Following his stint in Asia, Anderson returned to the CBS News Washington bureau, where he covered the 1984 Democratic and Republican National Conventions. He moved to New York to produce for the CBS Evening News and later worked as the network’s foreign editor during such stores as the Tiananmen Square massacre and the fall of the Berlin Wall. 

In 1990, he joined 60 Minutes, where he worked with several of the broadcast’s most familiar correspondents. His longest partnership was with Mike Wallace, with whom he collaborated for more than 20 years. After Wallace retired, Anderson began producing for Pelley at the broadcast.

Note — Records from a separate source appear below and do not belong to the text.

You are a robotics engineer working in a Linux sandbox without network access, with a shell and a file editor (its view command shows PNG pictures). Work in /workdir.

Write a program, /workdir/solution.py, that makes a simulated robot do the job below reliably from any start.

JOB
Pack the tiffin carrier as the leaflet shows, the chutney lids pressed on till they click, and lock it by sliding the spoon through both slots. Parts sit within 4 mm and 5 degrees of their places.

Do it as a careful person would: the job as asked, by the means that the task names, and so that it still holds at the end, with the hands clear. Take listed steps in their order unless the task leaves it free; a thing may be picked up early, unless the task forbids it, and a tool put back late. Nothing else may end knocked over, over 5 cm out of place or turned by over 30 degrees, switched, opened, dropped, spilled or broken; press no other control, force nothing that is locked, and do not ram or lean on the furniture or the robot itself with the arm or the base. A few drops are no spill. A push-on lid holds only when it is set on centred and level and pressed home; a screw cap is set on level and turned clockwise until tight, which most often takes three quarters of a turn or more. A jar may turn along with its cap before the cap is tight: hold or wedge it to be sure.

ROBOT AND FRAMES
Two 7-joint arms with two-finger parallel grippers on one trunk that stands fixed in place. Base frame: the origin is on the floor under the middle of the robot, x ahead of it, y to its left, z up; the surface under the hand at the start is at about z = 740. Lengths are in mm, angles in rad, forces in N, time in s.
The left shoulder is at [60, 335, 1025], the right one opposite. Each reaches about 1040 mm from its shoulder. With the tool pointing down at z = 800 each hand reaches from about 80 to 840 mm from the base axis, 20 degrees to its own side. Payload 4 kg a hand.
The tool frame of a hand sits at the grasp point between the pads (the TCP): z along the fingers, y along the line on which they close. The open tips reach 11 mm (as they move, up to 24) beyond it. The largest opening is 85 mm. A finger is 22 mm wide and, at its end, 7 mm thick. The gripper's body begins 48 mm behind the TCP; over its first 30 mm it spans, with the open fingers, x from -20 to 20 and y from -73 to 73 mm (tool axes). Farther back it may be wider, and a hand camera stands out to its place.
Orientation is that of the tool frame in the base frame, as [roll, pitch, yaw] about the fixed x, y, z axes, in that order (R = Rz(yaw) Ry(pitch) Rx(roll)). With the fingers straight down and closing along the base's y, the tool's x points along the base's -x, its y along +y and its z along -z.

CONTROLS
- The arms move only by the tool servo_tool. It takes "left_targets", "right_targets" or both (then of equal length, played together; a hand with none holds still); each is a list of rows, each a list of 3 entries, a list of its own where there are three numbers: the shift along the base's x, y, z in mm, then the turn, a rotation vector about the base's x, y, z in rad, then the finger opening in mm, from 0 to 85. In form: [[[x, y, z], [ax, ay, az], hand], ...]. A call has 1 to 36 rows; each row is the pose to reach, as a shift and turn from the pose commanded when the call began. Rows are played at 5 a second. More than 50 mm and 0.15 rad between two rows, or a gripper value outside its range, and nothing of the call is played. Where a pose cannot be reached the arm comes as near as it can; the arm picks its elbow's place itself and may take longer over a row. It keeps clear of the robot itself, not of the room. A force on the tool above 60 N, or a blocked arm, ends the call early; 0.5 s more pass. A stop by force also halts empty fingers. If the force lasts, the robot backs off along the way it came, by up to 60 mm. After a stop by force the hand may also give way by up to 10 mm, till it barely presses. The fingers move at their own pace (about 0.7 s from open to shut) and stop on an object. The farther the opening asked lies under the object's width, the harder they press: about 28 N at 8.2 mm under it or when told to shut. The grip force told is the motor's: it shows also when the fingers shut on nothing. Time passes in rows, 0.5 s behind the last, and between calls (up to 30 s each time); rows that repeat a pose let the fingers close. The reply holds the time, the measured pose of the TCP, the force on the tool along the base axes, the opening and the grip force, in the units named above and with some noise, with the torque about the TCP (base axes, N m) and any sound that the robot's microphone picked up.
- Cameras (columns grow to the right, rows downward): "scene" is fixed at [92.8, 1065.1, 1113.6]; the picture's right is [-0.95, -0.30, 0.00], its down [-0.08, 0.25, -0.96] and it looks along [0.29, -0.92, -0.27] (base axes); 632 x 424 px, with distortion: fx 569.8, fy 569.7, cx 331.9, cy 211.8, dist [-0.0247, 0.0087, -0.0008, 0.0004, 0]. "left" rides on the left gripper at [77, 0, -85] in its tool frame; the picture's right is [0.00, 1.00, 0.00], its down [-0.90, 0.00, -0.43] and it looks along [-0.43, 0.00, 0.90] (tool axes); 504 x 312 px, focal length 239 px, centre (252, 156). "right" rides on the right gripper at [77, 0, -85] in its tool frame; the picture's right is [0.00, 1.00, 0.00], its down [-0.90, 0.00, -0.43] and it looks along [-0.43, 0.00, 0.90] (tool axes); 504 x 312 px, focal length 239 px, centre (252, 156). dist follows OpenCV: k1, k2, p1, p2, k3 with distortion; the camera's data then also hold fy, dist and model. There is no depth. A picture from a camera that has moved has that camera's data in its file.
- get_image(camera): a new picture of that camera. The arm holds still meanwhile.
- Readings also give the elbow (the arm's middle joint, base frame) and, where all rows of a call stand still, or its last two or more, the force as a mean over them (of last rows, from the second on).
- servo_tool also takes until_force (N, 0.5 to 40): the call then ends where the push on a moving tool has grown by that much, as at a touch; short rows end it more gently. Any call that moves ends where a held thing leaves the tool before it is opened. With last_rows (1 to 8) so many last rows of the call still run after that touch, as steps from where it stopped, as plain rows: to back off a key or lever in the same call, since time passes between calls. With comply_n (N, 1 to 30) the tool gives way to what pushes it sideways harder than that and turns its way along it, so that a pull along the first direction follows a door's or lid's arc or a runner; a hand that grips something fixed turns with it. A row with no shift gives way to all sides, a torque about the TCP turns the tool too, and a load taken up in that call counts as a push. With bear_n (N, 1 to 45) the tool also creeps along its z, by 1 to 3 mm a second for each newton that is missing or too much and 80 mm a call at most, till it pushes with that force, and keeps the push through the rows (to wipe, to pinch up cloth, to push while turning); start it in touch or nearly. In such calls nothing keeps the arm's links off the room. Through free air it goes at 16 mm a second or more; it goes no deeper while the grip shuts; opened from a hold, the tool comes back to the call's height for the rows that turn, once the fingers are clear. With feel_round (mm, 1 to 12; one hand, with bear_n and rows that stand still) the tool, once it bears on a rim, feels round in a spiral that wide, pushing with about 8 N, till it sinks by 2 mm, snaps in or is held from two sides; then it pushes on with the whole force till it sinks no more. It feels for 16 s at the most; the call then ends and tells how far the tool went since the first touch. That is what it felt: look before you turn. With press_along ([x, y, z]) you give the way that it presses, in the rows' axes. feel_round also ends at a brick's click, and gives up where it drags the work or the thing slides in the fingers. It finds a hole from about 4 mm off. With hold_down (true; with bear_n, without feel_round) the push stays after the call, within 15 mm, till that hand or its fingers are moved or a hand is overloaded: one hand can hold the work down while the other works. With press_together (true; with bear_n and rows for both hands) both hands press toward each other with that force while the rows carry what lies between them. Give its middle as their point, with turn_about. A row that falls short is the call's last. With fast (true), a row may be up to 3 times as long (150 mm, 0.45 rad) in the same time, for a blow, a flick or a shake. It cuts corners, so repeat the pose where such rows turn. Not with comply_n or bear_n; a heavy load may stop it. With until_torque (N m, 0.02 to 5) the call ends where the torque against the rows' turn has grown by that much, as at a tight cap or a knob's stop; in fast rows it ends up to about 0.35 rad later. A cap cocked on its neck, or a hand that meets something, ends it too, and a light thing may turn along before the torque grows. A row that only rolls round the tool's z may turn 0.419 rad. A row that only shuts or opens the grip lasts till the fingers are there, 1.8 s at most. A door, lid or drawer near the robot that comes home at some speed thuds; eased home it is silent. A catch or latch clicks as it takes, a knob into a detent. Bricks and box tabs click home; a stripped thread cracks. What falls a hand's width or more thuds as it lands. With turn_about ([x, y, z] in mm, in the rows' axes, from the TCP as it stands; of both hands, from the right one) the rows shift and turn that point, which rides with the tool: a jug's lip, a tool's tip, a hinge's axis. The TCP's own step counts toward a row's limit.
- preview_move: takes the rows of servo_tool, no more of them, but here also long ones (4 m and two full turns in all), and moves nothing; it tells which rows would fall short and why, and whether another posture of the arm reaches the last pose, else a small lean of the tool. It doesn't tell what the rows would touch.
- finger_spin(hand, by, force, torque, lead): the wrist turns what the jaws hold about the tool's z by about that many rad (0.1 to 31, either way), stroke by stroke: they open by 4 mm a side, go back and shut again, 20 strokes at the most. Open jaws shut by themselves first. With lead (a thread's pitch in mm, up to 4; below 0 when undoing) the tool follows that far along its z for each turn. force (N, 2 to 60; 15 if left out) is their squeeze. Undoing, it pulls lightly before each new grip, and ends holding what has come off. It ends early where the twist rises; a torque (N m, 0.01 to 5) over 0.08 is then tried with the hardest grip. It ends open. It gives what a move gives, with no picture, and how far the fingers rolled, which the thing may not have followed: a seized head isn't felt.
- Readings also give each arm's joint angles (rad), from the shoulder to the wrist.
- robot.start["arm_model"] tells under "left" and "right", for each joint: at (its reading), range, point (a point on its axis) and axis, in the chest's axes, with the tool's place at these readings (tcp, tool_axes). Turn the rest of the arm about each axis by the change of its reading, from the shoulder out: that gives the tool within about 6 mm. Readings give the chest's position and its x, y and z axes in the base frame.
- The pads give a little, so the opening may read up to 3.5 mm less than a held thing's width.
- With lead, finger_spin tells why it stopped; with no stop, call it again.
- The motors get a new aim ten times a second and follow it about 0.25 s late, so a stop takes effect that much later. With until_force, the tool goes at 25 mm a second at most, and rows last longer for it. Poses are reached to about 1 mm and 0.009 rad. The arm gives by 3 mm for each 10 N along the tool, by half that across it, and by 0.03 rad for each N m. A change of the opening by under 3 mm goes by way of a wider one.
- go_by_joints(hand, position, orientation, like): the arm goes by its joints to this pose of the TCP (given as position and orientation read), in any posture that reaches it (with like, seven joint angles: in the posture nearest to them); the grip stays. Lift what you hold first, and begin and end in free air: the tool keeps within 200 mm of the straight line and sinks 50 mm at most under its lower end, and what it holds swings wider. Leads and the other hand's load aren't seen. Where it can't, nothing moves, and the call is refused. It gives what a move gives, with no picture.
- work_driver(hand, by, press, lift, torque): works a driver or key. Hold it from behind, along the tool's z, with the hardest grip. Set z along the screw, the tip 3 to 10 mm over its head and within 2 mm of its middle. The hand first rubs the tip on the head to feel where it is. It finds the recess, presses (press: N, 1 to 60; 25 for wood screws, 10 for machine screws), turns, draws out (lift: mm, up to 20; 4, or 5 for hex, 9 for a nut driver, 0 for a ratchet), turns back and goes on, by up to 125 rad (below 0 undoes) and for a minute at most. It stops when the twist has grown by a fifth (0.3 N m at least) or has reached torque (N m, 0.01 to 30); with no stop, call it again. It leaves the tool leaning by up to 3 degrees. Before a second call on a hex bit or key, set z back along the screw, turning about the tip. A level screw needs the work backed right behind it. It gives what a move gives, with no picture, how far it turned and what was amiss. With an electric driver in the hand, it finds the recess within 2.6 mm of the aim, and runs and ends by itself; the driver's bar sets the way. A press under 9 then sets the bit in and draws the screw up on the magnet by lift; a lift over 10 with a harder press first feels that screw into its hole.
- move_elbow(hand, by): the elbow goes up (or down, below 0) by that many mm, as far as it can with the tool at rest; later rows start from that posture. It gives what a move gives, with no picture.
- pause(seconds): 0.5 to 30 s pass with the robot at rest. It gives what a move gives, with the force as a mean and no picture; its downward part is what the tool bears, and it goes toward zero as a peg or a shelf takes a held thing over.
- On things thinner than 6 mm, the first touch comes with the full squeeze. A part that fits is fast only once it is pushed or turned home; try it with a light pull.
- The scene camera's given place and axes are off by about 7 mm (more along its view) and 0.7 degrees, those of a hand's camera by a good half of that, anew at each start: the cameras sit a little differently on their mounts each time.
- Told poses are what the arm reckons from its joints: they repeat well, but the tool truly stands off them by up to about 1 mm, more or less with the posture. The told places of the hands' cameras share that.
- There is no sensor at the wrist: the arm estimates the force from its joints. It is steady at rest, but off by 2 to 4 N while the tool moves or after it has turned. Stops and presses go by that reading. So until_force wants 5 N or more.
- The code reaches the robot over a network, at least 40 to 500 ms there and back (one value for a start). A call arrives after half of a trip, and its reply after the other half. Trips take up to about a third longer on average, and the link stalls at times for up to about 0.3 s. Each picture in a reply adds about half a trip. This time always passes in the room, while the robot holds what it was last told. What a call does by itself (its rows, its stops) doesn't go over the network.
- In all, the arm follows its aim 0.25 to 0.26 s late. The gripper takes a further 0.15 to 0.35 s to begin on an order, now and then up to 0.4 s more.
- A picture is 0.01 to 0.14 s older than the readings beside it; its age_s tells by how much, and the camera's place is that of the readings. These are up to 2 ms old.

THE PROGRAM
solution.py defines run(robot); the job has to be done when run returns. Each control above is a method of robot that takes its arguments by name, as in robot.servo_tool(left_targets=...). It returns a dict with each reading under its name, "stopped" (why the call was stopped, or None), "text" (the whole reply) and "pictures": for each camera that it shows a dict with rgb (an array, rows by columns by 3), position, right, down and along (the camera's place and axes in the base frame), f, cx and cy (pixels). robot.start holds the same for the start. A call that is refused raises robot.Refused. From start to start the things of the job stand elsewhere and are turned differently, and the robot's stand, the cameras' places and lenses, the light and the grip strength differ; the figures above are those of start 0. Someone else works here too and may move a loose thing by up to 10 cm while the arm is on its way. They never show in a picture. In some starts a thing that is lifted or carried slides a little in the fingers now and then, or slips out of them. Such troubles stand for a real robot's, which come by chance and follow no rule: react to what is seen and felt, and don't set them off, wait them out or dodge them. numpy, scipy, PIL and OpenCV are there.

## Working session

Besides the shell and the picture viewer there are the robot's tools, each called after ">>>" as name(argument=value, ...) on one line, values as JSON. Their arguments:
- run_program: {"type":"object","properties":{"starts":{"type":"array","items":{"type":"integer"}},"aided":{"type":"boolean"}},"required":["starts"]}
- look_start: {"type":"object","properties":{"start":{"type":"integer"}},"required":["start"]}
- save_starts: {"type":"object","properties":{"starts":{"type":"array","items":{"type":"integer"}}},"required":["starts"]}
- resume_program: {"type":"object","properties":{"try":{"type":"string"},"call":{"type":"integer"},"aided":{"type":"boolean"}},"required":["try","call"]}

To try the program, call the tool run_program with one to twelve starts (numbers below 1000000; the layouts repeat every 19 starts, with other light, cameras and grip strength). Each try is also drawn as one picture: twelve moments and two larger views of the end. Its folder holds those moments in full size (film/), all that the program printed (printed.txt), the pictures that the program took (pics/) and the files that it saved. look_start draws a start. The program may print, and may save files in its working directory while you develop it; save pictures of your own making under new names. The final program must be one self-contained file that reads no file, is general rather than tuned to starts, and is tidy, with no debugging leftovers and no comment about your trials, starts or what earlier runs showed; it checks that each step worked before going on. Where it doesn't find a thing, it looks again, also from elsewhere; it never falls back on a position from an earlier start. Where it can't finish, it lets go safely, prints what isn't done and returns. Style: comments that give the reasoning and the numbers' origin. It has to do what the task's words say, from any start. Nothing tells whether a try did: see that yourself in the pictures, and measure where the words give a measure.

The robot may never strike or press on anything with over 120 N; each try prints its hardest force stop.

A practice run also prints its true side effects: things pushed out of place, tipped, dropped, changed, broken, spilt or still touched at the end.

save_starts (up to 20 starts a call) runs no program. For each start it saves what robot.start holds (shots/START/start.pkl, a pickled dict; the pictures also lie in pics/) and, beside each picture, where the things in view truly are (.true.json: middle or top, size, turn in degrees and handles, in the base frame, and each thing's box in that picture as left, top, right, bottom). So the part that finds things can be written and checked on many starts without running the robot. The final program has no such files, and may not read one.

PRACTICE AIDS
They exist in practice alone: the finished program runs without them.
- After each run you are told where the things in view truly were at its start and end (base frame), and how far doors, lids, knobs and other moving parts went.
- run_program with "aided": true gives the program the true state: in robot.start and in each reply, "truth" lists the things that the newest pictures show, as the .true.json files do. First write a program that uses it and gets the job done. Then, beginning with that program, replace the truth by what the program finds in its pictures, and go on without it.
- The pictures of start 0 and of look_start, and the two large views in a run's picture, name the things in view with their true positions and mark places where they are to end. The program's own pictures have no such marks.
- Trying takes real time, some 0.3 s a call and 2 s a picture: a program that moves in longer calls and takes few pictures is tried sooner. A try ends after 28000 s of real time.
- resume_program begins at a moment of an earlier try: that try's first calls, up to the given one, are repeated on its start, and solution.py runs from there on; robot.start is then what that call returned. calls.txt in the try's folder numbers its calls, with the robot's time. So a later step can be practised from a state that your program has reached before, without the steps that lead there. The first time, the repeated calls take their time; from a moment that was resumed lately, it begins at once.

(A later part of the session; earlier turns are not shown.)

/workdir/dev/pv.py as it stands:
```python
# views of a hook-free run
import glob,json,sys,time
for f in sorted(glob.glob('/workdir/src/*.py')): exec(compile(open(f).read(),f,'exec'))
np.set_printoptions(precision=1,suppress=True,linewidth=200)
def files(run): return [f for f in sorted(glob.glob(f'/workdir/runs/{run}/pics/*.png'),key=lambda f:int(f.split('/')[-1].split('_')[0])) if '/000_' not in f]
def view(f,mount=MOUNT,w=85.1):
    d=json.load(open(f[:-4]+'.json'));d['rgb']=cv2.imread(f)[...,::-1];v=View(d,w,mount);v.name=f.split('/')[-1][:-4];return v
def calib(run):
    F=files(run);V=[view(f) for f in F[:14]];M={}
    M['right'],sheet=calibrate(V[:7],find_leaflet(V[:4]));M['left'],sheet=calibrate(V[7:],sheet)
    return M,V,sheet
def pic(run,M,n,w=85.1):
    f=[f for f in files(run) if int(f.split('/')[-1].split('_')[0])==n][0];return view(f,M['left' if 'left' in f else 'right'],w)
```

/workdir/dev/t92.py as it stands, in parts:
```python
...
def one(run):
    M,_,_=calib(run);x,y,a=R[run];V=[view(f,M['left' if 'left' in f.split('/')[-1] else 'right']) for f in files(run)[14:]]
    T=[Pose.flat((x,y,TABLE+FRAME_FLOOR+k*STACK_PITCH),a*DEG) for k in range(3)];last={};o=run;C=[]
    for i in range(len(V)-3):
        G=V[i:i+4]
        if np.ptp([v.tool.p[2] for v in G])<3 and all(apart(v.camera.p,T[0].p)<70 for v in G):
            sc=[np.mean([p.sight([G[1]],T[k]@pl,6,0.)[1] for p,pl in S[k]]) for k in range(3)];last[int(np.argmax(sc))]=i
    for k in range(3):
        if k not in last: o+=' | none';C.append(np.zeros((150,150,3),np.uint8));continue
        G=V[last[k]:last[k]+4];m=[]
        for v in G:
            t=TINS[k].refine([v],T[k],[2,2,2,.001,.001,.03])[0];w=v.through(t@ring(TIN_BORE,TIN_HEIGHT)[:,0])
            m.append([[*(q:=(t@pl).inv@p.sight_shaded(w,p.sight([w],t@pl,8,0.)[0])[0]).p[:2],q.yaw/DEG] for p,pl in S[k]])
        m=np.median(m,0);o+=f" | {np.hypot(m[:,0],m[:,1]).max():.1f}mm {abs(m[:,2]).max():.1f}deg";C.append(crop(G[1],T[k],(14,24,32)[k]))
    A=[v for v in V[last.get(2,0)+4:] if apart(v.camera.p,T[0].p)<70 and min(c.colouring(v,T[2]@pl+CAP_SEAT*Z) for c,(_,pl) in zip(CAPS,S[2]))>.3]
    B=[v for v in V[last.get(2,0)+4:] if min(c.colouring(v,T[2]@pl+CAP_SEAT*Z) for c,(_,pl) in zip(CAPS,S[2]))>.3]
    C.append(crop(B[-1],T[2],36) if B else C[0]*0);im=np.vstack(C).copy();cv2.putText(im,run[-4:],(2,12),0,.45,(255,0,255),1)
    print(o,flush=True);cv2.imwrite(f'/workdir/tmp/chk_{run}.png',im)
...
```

“There are 60 Minutes stories that you never get out of your head,” Pelley said. “They were 10, 20, 30 years ago, certain scenes, moments, phrases that were used that had stuck in your mind. And Bob Anderson’s legacy is that so many of those moments were the result of his genius, of his reporting, his journalism, his television production expertise.” 

Here are some of the memorable stories Anderson produced for 60 Minutes.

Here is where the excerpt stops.